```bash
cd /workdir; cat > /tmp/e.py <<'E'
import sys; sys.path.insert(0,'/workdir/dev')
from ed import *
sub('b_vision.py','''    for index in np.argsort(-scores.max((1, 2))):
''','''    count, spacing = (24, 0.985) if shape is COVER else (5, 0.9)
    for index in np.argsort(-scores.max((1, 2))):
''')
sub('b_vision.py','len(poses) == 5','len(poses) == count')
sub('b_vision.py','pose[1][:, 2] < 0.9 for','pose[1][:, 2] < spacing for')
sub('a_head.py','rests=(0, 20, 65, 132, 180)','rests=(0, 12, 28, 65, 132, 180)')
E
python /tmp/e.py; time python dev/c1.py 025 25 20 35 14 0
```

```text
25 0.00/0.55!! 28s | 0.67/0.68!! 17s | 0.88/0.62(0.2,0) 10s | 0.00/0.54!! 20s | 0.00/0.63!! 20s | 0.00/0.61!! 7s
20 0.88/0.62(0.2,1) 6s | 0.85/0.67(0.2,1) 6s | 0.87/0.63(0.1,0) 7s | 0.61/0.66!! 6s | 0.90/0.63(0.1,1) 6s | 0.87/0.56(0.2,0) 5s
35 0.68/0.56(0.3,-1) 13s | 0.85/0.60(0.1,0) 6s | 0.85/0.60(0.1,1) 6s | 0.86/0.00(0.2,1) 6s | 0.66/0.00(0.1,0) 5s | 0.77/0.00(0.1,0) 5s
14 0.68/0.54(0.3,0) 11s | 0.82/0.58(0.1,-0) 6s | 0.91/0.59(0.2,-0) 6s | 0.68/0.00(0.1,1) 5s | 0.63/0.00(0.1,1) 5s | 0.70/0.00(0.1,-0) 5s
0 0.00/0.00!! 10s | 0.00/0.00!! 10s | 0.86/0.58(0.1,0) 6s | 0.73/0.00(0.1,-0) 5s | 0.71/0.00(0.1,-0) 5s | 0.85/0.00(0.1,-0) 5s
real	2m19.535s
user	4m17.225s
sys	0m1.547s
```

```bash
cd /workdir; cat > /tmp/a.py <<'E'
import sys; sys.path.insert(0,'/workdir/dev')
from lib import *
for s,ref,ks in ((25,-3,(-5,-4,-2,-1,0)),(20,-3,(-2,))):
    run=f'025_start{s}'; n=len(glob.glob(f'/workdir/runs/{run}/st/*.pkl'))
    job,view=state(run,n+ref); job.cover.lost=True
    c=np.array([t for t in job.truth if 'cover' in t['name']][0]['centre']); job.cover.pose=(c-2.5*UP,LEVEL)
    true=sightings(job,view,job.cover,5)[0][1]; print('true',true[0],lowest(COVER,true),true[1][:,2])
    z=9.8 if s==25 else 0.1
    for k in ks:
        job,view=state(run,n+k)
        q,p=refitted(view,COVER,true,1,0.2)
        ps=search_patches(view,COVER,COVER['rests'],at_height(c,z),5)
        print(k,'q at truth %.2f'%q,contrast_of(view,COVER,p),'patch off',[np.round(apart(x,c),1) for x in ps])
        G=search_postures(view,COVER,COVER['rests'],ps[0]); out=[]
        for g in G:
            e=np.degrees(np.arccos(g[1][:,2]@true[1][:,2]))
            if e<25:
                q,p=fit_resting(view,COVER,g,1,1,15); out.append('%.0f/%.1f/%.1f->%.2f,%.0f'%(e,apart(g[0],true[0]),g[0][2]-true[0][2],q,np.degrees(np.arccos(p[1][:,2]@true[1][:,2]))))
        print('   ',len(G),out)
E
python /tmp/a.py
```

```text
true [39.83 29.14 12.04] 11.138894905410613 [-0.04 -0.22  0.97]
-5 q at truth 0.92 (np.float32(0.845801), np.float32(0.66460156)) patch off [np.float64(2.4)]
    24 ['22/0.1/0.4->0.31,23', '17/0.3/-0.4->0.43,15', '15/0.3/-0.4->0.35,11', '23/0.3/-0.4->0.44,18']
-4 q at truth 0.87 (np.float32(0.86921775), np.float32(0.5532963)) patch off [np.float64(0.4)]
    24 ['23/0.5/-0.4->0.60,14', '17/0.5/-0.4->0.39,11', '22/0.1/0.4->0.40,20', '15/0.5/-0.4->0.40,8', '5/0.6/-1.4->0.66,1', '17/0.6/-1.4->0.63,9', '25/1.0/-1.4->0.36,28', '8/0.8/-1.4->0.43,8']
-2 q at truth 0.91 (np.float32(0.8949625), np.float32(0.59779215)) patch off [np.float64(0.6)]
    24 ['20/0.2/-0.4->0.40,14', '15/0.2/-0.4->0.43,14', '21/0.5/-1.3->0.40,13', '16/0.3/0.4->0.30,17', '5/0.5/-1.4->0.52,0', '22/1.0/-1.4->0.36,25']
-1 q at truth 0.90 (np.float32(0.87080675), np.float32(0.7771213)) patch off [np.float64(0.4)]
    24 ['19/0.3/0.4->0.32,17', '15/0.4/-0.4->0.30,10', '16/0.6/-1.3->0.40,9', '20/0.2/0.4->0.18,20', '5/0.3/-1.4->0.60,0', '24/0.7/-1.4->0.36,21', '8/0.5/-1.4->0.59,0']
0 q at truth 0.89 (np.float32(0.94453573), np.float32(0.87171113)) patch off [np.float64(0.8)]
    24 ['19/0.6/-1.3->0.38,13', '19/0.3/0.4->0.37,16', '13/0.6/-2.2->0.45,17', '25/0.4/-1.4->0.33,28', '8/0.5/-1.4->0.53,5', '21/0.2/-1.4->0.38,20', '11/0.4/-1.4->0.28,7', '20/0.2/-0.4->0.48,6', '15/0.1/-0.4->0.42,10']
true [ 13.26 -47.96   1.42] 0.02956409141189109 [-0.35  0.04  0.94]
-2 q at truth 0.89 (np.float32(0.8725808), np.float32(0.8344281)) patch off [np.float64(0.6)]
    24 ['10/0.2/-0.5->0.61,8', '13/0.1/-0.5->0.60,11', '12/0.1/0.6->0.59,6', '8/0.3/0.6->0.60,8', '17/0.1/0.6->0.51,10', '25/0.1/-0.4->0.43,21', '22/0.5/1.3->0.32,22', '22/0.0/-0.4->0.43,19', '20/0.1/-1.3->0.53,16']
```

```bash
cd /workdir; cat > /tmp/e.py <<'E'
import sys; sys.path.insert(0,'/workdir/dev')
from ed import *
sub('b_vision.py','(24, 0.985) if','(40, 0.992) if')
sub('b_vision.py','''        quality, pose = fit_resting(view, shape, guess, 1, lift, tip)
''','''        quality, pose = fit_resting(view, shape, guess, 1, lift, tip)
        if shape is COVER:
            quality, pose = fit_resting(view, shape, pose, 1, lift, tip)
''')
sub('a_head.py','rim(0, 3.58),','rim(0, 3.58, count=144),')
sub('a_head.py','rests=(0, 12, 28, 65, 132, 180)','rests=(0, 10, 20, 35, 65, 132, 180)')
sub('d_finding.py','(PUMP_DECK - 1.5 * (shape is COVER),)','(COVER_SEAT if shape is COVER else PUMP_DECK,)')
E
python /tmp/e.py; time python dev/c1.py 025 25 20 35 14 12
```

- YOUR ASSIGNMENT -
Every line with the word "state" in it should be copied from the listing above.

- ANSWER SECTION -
    job,view=state(run,n+ref); job.cover.lost=True
        job,view=state(run,n+k)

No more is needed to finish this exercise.